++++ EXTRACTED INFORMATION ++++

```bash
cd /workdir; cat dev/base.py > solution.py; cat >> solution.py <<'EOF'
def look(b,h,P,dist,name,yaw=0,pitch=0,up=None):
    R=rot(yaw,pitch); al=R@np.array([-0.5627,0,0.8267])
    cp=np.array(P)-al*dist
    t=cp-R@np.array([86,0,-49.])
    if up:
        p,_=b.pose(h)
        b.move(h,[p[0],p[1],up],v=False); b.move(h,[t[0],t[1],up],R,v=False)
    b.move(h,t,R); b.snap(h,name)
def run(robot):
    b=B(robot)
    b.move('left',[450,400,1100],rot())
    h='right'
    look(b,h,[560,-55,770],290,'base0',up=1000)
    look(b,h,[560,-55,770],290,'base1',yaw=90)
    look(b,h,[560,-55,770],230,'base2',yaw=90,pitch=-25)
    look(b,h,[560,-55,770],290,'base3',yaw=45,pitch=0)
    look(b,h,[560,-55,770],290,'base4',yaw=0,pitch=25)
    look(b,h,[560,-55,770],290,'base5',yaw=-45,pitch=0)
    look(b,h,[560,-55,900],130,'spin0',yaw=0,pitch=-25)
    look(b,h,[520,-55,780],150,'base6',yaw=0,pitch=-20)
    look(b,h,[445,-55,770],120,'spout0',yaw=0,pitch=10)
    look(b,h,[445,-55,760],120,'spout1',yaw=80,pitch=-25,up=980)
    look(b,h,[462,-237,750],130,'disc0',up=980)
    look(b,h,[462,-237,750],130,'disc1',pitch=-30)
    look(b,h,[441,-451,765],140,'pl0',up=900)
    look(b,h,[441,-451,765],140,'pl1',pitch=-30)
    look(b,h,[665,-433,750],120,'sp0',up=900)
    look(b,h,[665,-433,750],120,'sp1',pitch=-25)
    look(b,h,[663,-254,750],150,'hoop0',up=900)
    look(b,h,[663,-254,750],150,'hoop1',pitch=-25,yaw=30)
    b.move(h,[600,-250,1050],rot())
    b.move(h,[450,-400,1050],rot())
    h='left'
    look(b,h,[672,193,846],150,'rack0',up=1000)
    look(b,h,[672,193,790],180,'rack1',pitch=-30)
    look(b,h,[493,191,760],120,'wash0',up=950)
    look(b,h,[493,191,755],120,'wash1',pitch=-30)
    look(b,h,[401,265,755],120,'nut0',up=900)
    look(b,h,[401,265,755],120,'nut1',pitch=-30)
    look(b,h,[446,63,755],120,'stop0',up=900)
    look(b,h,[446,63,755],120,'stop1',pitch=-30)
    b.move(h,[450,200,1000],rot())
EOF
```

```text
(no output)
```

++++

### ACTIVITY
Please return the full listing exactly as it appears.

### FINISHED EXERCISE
```bash
cd /workdir; cat dev/base.py > solution.py; cat >> solution.py <<'EOF'
def look(b,h,P,dist,name,yaw=0,pitch=0,up=None):
    R=rot(yaw,pitch); al=R@np.array([-0.5627,0,0.8267])
    cp=np.array(P)-al*dist
    t=cp-R@np.array([86,0,-49.])
    if up:
        p,_=b.pose(h)
        b.move(h,[p[0],p[1],up],v=False); b.move(h,[t[0],t[1],up],R,v=False)
    b.move(h,t,R); b.snap(h,name)
def run(robot):
    b=B(robot)
    b.move('left',[450,400,1100],rot())
    h='right'
    look(b,h,[560,-55,770],290,'base0',up=1000)
    look(b,h,[560,-55,770],290,'base1',yaw=90)
    look(b,h,[560,-55,770],230,'base2',yaw=90,pitch=-25)
    look(b,h,[560,-55,770],290,'base3',yaw=45,pitch=0)
    look(b,h,[560,-55,770],290,'base4',yaw=0,pitch=25)
    look(b,h,[560,-55,770],290,'base5',yaw=-45,pitch=0)
    look(b,h,[560,-55,900],130,'spin0',yaw=0,pitch=-25)
    look(b,h,[520,-55,780],150,'base6',yaw=0,pitch=-20)
    look(b,h,[445,-55,770],120,'spout0',yaw=0,pitch=10)
    look(b,h,[445,-55,760],120,'spout1',yaw=80,pitch=-25,up=980)
    look(b,h,[462,-237,750],130,'disc0',up=980)
    look(b,h,[462,-237,750],130,'disc1',pitch=-30)
    look(b,h,[441,-451,765],140,'pl0',up=900)
    look(b,h,[441,-451,765],140,'pl1',pitch=-30)
    look(b,h,[665,-433,750],120,'sp0',up=900)
    look(b,h,[665,-433,750],120,'sp1',pitch=-25)
    look(b,h,[663,-254,750],150,'hoop0',up=900)
    look(b,h,[663,-254,750],150,'hoop1',pitch=-25,yaw=30)
    b.move(h,[600,-250,1050],rot())
    b.move(h,[450,-400,1050],rot())
    h='left'
    look(b,h,[672,193,846],150,'rack0',up=1000)
    look(b,h,[672,193,790],180,'rack1',pitch=-30)
    look(b,h,[493,191,760],120,'wash0',up=950)
    look(b,h,[493,191,755],120,'wash1',pitch=-30)
    look(b,h,[401,265,755],120,'nut0',up=900)
    look(b,h,[401,265,755],120,'nut1',pitch=-30)
    look(b,h,[446,63,755],120,'stop0',up=900)
    look(b,h,[446,63,755],120,'stop1',pitch=-30)
    b.move(h,[450,200,1000],rot())
EOF
```

```text
(no output)
```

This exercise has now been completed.